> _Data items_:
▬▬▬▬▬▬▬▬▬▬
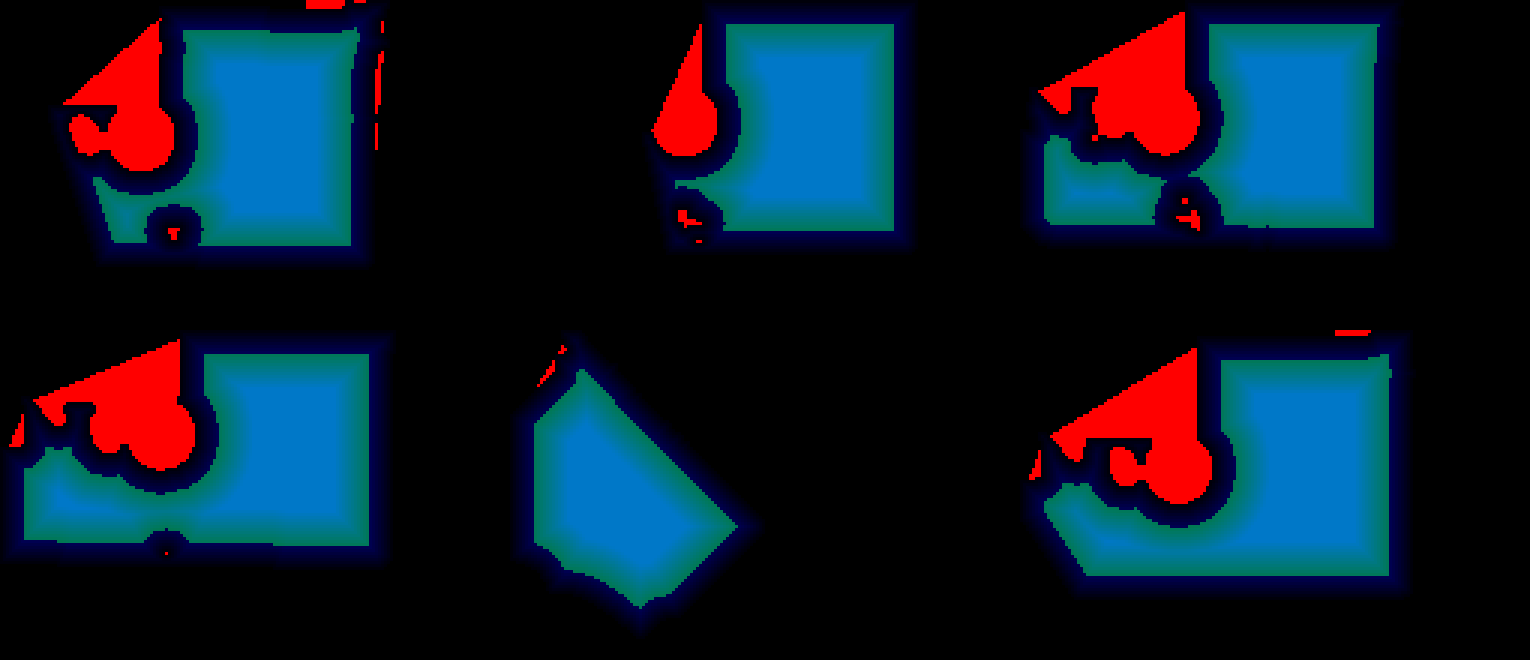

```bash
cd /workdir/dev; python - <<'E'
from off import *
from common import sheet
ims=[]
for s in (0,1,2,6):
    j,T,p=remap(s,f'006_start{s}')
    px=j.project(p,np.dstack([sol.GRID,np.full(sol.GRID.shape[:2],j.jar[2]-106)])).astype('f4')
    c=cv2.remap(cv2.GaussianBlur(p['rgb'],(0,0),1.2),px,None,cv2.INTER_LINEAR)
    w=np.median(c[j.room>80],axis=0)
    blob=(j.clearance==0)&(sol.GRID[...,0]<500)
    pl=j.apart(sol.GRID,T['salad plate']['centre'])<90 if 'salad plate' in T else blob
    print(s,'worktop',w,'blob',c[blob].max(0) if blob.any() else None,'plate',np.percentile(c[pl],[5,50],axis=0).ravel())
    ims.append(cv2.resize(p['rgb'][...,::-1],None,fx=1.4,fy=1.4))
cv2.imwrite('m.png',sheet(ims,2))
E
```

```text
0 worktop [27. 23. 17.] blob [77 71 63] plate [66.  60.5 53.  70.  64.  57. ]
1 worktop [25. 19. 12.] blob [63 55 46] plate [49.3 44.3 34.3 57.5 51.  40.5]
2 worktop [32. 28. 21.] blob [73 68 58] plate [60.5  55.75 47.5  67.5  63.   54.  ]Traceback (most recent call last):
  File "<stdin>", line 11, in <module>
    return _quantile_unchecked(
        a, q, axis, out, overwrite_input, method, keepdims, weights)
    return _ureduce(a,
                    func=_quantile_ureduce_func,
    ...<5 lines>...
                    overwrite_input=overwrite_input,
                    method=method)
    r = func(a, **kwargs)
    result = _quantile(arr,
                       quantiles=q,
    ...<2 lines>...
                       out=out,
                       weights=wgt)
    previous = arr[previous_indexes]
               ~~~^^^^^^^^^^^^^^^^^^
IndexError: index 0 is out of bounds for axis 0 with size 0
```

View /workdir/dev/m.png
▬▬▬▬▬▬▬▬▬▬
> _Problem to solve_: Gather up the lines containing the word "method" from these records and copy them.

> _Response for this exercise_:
        a, q, axis, out, overwrite_input, method, keepdims, weights)
                    method=method)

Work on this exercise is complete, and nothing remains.